For many students, that confusion is deeply personal. At schools, it is common for students to visit the nurse for Tylenol or to keep it in their backpacks for headaches and pains. But when the nation’s top health officials promote falsehoods, even everyday choices start to feel uncertain.
“Health decisions are based on scientific evidence,” said Dr. Natrajan. “They help schools make informed decisions about things like vaccination policies and safety protocols, which can in turn limit disruptions in learning and keep students healthy.” If that evidence is undermined, students and families will be left without a reliable foundation for their most basic health decisions.
Effects are already visible across the state. Bishop’s Nurse Susie Fournier said, “all schools in California, both public and private, are required to ensure all students are up-to-date with their vaccines.” She continued, “Personal belief exemptions and religious exemptions are no longer accepted in the State of California,” also stated by the California Department of Public Health. However, according to The New York Times, states like Florida are starting to remove vaccine mandates altogether. Health experts fear about the “impact on children in the state and whether other states may follow,” said PBS News.

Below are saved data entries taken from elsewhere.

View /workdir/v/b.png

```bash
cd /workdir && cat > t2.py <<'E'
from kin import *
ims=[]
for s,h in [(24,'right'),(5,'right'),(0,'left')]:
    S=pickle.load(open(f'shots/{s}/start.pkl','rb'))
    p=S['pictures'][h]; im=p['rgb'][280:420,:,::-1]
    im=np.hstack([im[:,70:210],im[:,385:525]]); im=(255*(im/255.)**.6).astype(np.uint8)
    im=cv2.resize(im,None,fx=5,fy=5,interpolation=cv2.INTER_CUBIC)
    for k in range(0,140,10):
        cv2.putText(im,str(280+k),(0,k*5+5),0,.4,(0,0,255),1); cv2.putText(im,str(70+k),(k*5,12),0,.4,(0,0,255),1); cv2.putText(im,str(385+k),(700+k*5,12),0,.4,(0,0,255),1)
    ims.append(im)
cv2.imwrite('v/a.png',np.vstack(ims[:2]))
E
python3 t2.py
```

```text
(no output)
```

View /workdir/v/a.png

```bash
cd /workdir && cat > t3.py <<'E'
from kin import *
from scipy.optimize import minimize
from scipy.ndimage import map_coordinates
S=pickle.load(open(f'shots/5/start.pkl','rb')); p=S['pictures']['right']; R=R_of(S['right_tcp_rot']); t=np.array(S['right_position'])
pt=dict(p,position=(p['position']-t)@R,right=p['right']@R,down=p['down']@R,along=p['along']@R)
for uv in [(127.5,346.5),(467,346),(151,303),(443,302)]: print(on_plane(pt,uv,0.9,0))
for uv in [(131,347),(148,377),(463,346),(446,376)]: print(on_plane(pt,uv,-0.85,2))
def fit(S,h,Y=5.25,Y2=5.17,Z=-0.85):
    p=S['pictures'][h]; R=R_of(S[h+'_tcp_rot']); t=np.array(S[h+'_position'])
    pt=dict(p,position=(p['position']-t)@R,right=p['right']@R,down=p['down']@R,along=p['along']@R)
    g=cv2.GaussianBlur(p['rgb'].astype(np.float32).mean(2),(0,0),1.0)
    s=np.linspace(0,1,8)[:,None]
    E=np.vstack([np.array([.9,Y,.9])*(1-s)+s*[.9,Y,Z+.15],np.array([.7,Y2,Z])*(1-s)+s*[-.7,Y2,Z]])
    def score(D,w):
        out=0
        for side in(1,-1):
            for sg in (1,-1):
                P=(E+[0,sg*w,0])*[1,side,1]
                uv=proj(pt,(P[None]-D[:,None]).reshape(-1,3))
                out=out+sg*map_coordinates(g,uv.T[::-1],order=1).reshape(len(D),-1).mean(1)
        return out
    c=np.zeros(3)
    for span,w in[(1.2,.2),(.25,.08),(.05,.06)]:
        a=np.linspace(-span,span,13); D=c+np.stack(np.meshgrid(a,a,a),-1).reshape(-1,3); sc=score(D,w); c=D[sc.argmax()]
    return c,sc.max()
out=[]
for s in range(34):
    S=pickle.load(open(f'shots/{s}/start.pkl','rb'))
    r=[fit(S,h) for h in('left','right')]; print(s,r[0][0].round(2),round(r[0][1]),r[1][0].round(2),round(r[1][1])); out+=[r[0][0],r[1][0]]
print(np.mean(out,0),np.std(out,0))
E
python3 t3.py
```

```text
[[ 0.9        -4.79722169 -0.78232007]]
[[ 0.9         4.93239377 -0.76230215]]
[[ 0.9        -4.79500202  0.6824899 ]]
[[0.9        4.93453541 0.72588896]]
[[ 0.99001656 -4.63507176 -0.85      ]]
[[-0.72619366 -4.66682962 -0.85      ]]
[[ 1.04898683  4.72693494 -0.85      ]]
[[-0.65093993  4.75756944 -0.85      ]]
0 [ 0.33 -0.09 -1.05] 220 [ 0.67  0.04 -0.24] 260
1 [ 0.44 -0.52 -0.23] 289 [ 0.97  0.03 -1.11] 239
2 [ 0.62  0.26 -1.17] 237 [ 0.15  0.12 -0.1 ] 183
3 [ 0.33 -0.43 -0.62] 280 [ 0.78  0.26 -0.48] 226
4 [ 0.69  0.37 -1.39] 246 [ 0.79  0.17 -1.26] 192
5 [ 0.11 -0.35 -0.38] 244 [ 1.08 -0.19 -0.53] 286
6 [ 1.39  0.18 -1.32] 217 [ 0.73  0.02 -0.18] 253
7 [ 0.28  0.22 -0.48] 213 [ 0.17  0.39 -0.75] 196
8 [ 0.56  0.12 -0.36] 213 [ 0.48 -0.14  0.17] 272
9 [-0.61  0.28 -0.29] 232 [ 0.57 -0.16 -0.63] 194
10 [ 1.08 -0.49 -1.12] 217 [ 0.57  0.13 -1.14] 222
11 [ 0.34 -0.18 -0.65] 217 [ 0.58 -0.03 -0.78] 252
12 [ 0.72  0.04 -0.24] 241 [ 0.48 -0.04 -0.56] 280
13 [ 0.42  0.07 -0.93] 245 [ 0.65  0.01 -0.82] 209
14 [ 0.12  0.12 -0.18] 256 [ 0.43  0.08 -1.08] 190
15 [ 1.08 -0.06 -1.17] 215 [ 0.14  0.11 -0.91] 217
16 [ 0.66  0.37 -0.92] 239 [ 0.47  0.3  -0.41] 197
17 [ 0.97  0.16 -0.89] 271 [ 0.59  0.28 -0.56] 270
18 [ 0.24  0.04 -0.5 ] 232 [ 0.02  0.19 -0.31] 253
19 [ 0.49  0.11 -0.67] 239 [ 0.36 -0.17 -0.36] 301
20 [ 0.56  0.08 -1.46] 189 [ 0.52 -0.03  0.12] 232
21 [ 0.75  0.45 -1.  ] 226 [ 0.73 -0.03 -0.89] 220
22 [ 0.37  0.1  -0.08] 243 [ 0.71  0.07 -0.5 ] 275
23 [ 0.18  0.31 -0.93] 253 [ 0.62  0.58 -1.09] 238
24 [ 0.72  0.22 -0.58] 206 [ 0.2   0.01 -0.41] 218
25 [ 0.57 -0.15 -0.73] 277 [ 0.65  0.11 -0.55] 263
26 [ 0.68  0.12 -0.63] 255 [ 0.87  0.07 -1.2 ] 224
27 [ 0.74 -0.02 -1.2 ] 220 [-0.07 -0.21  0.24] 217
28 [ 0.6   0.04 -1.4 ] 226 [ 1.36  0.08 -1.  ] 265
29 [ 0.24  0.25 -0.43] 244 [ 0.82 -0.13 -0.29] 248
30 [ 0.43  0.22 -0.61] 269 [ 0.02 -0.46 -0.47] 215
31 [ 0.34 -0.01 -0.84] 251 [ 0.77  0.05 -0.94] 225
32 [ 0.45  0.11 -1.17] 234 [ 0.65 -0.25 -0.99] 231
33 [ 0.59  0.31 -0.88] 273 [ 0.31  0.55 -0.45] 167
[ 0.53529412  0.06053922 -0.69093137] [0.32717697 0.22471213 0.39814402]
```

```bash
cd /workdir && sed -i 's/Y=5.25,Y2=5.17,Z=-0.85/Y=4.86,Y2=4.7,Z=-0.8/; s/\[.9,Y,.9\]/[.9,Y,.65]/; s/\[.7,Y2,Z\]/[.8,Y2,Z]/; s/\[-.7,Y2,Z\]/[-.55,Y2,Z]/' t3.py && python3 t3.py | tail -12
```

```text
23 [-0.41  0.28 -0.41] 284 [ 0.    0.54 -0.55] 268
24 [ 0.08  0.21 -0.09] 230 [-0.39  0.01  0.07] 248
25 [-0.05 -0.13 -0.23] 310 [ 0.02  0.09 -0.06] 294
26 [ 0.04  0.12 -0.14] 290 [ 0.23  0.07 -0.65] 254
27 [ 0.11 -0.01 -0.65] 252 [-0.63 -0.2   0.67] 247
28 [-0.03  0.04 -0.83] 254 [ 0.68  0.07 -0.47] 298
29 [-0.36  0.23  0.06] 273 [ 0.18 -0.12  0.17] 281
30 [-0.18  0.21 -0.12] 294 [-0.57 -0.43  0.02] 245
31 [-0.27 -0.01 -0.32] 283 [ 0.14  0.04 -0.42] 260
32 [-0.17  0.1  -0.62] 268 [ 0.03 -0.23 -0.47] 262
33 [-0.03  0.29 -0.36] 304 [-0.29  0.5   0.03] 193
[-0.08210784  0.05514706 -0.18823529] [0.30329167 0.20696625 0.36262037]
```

It is easy to dismiss national politics as something distant — an issue that doesn’t reach into our daily lives. But when misinformation becomes federal policy, it touches everything from scientific research to the Tylenol in a student’s backpack. It brings distrust, weakens community protections through immunizations, and puts lives at risk. Under RFK’s leadership, the HHS is no longer guided by science — it is guided by a flawed philosophy. The cost is measured not in politics, but in public health.
“Our children should be a top priority and not used as political collateral,” said Nurse Fournier. Across schools, communities, and families, accurate information, scientific integrity, and public safety must remain at the center of health policy decisions.
As Mrs. McDonald put it, “We all need to work together to keep our friends and family safe and healthy.”
That starts by recognizing the danger of a government that no longer listens to science.